El día siguiente, después de la cita con el doctor Naranjo, Marlene llamó a la doctora especialista en endocrinología. Llevó el examen que se había hecho, pero la doctora dijo que tenían que realizarle otro nuevo. Los resultados corroboraban la alteración: Tenía la cantidad de la hormona estimulante de la tiroides en 9.0, cuando lo normal es  2.0.

Eso indicaba que ella padecía de hipotiroidismo. La doctora le explicó que las alteraciones de la tiroides podían ser dos tipos: el hipertiroidismo, cuando existen demasiadas hormonas, o, en su caso, el hipotiroidismo, cuando el organismo sufre una deficiencia de hormonas tiroideas.

“Sí, es cáncer lo que usted tiene. Definitivamente tenemos que quitarle toda la tiroides, pero esté tranquila, porque entre todos los tipos de cáncer, el que usted tiene es de los que menos daño causan”, le dijo el doctor cuando confirmó sus resultados.

También le dijo que la tasa de mortalidad del cáncer de tiroides es muy baja en comparación con la mayoría de los otros cánceres. En Costa Rica la mortalidad alcanza apenas el 2,2% de los casos.

Aunque no todas las personas que padecen algún tipo de afección son, necesariamente, candidatos a sufrir de cáncer, como Marlene, en Costa Rica, este enemigo silencioso ataca a más de 500 personas cada año.

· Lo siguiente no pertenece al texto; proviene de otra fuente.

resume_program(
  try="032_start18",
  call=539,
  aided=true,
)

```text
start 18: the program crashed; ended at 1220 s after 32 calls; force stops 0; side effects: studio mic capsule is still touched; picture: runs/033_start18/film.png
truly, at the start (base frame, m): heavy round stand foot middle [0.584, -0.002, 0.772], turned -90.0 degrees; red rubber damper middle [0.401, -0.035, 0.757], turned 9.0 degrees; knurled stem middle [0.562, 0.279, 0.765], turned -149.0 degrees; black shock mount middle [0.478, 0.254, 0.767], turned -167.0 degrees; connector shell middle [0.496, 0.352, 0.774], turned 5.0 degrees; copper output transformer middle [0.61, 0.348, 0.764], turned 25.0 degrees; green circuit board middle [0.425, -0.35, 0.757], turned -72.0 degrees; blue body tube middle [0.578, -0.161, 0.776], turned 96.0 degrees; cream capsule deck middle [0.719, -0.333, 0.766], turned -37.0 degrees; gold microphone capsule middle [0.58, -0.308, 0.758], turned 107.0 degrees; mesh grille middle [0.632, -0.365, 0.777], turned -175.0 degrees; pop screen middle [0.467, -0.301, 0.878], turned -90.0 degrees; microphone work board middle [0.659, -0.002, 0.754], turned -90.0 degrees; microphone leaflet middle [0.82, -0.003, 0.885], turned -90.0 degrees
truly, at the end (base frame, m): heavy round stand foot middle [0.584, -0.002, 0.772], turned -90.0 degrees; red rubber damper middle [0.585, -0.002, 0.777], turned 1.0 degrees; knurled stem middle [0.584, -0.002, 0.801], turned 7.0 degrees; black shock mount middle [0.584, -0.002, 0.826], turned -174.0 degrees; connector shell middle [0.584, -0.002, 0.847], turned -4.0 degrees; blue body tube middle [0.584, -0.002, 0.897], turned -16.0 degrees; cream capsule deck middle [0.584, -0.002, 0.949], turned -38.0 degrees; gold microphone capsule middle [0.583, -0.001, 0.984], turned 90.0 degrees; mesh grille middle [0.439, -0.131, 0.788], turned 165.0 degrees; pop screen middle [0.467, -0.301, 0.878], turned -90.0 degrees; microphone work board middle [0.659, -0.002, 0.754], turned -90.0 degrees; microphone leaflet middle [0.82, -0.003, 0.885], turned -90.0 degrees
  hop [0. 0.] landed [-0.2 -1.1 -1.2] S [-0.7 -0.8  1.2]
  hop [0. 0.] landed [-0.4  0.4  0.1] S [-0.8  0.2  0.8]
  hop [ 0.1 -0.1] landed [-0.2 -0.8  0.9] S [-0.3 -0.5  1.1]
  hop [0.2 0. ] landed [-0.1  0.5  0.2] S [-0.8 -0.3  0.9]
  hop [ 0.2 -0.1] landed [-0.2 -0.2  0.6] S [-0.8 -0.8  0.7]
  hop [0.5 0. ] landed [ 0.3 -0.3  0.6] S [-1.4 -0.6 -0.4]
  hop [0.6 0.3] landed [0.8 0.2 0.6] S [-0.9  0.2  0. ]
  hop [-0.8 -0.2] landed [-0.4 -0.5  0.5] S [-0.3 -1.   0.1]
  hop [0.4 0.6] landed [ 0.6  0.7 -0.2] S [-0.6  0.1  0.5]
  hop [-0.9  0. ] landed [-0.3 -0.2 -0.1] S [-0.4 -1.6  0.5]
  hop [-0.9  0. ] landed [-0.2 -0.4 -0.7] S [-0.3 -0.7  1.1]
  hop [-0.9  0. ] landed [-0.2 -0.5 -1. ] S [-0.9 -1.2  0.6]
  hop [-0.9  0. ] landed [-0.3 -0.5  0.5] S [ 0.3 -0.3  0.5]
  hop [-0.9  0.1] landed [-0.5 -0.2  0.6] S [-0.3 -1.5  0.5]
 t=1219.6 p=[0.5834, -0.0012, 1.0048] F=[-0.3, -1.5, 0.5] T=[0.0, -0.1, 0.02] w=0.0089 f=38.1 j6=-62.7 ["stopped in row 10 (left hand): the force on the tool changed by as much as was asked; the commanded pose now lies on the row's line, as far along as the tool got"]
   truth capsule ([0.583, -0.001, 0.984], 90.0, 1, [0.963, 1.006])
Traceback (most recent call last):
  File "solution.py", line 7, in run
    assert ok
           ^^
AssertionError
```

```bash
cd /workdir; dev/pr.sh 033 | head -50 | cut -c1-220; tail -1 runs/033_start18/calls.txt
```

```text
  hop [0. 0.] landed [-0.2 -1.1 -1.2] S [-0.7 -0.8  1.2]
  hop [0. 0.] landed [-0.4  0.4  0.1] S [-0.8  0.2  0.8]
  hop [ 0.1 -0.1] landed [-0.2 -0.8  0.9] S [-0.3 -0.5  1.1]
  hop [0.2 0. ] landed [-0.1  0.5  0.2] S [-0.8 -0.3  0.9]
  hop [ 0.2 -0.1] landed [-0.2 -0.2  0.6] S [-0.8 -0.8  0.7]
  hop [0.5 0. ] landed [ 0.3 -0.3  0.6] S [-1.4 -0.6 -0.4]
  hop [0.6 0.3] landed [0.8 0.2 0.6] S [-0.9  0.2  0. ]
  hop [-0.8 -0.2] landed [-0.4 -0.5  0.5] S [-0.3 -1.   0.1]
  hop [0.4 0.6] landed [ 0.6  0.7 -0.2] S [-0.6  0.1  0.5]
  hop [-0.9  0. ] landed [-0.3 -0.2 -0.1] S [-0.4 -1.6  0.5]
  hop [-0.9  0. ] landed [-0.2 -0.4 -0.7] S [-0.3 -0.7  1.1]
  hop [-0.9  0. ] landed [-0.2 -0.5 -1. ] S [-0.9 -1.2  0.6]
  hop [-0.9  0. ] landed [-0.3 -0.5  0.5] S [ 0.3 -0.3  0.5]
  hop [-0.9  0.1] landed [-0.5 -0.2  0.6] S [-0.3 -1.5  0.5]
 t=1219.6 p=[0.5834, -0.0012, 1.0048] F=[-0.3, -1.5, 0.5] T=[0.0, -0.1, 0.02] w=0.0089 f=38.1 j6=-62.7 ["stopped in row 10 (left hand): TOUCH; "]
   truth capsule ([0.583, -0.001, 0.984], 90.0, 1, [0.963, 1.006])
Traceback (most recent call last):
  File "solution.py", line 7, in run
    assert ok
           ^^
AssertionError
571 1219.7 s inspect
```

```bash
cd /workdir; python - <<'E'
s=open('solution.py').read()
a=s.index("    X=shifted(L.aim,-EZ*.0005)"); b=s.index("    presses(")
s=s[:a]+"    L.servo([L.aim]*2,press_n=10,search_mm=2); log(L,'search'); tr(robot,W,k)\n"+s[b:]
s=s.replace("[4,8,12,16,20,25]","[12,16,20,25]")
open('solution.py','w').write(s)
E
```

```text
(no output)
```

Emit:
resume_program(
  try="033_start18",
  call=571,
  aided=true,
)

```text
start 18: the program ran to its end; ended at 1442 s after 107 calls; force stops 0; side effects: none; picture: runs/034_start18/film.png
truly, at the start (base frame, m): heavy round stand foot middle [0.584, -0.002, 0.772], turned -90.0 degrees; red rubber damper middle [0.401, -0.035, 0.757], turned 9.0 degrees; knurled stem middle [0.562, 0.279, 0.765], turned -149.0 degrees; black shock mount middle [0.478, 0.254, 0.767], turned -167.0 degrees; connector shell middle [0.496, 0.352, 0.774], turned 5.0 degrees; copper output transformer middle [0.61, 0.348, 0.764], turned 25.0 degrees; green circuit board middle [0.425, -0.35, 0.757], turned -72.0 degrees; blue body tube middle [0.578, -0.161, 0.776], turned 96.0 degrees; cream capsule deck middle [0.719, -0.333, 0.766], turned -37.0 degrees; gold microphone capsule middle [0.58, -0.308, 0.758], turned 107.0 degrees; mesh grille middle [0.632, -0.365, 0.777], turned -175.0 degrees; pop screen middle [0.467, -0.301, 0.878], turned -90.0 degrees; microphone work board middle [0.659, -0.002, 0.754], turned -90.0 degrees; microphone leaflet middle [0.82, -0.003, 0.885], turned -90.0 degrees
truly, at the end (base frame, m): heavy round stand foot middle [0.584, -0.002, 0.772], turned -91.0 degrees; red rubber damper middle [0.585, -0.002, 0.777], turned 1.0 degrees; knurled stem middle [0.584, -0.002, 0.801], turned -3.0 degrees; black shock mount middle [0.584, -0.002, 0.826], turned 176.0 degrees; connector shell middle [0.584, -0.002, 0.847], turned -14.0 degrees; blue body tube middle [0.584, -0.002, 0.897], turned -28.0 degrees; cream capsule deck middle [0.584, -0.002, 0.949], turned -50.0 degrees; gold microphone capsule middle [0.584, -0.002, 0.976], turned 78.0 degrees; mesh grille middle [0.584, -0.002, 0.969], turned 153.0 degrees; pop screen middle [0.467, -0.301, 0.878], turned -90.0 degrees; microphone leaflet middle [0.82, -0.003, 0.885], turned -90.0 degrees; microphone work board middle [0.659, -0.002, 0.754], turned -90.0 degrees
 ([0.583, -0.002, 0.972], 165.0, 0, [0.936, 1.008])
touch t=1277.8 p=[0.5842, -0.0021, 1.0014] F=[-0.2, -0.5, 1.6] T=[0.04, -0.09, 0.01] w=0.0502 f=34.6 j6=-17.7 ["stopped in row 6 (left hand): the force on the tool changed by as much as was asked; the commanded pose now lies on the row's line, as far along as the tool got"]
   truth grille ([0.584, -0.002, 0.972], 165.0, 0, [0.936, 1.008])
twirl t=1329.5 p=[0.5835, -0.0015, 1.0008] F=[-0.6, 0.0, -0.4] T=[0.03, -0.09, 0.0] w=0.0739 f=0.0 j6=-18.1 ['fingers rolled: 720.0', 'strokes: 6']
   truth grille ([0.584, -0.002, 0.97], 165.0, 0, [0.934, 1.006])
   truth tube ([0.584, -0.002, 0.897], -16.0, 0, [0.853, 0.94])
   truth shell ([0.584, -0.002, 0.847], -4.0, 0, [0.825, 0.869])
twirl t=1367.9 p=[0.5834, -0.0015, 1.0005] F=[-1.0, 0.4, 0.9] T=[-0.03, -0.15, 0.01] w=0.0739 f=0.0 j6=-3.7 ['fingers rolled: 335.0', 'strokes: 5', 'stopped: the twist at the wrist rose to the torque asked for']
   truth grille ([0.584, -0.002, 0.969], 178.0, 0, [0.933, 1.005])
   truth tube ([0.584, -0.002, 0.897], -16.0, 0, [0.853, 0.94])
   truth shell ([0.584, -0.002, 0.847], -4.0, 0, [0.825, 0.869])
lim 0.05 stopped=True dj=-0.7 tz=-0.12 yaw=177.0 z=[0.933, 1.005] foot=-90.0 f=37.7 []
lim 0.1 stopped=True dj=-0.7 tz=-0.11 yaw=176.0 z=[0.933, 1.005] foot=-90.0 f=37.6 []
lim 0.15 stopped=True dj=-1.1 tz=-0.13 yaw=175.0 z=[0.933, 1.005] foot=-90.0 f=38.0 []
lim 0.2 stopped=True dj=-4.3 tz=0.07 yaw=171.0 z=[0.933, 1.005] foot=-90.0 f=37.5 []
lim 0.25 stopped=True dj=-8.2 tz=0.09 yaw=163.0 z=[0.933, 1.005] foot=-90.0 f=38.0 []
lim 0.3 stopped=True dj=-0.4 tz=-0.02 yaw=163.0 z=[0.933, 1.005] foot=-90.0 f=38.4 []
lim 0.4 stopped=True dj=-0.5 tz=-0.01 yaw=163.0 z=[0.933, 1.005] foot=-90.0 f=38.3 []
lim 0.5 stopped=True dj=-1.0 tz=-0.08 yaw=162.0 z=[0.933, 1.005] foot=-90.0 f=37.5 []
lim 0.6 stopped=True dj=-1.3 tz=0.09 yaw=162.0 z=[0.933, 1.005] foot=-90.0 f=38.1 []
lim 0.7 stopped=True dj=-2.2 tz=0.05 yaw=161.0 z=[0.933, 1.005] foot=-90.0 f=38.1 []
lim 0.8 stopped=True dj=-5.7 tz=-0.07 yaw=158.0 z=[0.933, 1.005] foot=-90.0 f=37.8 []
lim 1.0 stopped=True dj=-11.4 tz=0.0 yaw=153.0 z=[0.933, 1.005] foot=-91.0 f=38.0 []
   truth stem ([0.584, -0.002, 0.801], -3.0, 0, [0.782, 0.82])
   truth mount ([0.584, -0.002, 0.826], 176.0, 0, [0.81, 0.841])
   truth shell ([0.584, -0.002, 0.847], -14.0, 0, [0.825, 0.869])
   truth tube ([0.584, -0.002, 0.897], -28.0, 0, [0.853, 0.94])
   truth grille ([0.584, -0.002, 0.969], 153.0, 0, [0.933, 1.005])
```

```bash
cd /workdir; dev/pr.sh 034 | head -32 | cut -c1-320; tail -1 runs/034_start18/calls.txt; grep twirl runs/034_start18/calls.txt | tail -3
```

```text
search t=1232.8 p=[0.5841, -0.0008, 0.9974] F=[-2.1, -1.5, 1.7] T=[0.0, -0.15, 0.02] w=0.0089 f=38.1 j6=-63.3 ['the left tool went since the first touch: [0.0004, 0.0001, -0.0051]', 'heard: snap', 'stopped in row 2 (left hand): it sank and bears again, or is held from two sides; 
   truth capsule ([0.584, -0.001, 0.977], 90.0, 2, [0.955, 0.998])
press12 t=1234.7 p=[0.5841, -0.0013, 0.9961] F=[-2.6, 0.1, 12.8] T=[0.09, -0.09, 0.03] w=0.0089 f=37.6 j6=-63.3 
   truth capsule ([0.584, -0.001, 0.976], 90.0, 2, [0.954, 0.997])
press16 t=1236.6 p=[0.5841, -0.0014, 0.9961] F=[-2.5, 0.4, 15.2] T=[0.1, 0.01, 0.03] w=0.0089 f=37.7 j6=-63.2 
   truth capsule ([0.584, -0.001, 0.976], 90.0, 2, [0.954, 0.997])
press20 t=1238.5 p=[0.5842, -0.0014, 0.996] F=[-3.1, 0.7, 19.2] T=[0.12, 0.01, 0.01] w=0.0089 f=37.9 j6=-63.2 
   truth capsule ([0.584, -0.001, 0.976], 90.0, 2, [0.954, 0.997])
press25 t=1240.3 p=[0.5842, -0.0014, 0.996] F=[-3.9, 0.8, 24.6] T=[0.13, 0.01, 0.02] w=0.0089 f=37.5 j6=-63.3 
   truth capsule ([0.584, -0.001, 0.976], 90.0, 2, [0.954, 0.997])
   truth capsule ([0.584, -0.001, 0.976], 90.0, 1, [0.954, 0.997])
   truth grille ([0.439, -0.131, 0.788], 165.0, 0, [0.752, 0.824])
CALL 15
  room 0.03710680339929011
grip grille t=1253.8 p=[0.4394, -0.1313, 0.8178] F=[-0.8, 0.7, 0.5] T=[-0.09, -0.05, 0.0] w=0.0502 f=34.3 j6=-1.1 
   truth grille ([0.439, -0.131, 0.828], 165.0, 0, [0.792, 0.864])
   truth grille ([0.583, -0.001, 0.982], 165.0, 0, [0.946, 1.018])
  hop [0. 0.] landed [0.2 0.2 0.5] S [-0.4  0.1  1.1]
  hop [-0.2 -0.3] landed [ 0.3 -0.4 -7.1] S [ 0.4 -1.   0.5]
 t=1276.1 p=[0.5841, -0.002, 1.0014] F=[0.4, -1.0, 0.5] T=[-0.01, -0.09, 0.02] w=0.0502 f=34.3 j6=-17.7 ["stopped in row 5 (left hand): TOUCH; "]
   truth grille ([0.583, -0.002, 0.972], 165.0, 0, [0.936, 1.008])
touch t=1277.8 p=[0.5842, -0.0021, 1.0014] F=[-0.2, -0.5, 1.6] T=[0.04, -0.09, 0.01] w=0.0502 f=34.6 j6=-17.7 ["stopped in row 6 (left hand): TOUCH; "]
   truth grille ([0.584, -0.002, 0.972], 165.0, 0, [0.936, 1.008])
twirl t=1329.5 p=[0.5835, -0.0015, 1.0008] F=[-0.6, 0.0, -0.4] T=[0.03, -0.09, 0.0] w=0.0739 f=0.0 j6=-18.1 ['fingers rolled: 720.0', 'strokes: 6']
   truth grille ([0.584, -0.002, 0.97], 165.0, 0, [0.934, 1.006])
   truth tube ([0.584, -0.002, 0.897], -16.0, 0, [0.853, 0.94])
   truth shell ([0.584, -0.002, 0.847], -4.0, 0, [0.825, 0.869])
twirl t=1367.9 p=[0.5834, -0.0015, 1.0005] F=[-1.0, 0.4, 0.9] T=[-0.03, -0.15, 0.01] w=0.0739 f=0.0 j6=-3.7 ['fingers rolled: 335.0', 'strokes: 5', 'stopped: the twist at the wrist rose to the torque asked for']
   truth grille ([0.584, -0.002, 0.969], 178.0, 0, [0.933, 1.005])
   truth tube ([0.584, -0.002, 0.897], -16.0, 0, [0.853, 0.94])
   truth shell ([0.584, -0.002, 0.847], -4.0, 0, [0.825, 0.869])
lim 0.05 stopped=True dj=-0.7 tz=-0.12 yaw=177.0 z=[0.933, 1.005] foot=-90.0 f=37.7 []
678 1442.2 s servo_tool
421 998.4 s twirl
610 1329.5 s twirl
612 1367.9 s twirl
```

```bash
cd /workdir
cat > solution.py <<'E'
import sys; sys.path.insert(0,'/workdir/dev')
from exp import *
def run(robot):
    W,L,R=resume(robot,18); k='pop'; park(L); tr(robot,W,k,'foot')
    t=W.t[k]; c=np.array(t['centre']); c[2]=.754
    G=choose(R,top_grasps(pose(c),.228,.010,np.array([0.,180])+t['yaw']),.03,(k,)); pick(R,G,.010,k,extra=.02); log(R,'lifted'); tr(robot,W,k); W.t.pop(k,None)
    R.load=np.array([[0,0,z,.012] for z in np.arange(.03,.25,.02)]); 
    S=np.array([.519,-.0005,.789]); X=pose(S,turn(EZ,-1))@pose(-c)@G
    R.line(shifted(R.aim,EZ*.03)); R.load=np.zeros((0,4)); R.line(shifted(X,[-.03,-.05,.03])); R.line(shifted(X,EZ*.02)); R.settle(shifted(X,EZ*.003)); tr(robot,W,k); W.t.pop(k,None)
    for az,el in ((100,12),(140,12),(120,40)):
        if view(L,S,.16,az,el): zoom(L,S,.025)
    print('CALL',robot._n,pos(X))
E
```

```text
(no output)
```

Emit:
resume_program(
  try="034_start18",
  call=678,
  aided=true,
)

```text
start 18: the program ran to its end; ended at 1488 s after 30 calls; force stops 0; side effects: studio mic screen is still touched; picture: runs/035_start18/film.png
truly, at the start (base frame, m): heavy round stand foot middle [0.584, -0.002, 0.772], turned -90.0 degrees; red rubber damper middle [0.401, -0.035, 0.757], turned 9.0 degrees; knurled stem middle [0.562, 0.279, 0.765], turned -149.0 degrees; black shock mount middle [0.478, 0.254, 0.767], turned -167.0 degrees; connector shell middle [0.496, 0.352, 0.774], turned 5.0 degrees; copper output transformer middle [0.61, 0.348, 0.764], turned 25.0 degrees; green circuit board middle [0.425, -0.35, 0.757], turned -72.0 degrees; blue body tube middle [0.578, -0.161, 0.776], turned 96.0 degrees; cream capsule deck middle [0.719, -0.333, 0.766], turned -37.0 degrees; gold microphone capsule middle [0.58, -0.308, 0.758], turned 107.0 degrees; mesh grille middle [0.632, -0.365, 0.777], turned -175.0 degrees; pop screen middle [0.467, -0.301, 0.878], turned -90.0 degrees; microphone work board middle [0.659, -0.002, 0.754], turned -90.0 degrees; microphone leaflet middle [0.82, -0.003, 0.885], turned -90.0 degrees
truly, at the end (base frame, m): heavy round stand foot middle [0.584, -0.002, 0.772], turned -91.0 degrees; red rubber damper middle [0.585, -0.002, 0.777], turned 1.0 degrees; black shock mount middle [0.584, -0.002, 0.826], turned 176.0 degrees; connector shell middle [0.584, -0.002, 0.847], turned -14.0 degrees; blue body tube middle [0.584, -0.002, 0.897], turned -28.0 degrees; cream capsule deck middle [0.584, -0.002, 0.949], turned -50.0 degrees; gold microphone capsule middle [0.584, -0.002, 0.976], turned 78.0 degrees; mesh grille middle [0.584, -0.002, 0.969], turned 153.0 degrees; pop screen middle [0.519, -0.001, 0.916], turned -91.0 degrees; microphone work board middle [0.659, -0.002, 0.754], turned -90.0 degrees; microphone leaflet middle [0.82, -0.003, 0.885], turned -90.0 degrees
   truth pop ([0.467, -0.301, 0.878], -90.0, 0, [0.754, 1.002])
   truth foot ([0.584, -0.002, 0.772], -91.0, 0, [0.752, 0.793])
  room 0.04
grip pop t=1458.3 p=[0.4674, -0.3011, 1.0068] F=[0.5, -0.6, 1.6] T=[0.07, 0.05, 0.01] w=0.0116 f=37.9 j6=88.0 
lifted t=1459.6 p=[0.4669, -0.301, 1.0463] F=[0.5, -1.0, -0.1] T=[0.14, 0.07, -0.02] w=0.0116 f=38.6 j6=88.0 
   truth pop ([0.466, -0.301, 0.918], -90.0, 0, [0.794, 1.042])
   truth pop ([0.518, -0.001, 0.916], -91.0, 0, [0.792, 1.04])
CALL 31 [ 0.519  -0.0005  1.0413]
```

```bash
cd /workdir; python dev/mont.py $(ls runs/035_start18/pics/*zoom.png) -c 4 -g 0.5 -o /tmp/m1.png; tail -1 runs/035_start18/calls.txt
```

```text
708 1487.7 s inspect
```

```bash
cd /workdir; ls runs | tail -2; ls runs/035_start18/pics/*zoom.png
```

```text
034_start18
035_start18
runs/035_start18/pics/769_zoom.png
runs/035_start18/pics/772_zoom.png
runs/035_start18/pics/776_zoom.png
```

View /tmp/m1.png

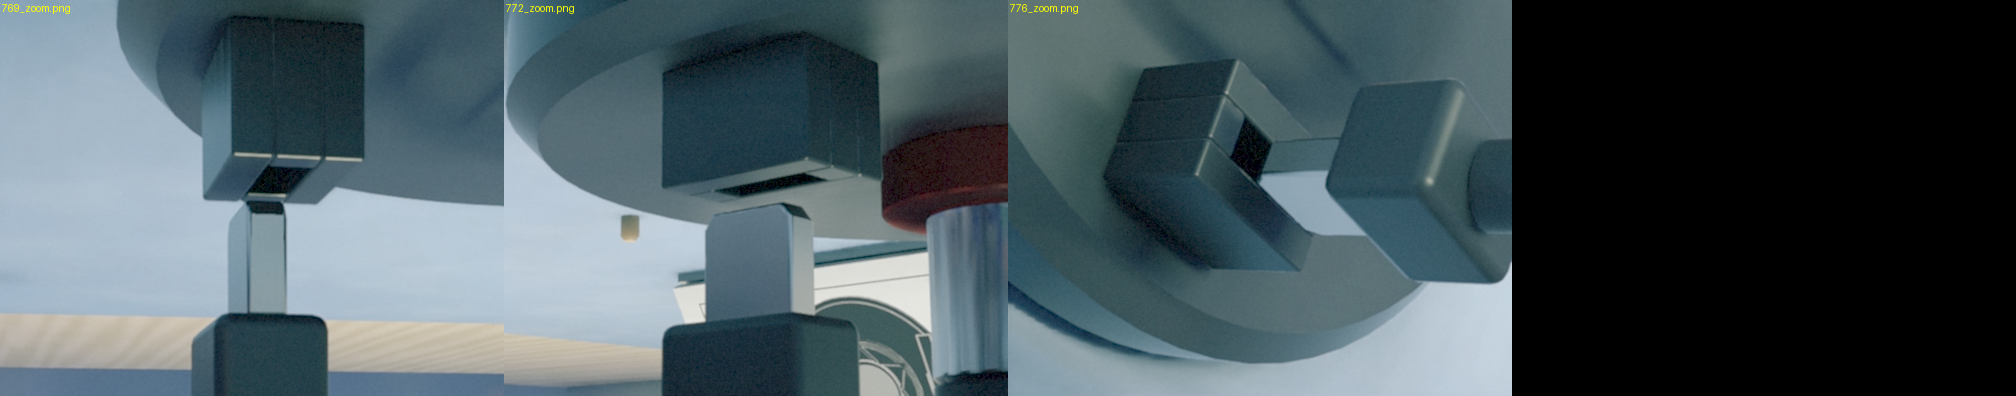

Las mujeres son las más propensas, con un aumento de un 29% en los últimos cinco años, según  datos del Registro Nacional de Tumores del Ministerio de Salud.

A Marlene la operaron  después de varios años  de haberse realizado el primer examen de tiroides. Posiblemente desde la vez que se hizo aquel examen y la doctora le dijo que su tiroides “estaba entre lo menos mal”, algo hubiera podido cambiar.

Quizá su tumor hubiera tenido un menor tamaño, quizá hubiera podido conservar una parte de su glándula, pero no sucedió así.

Aunque el desorden de la glándula no tiene cura, permite que su detección temprana favorezca la esperanza de vida, que se extienda hasta por diez años en el 80% de los casos.

Hace unos días atrás, Marlene fue a hacerse la mamografía. La doctora le dio un protector para que cubriera su tiroides de la radiación, pero ella ya no tenía tiroides.

Dos años atrás la habían operado. En su mesita de dormir guarda cuidadosamente las pastillas que debe de tomar apenas se levanta. Por nada del mundo las puede olvidar, porque esas pastillas, tan pequeñas, sustituyen ahora la función que antes, hacía su tiroides.

*Estudiante de Periodismo de la Universidad Federada San Judas Tadeo.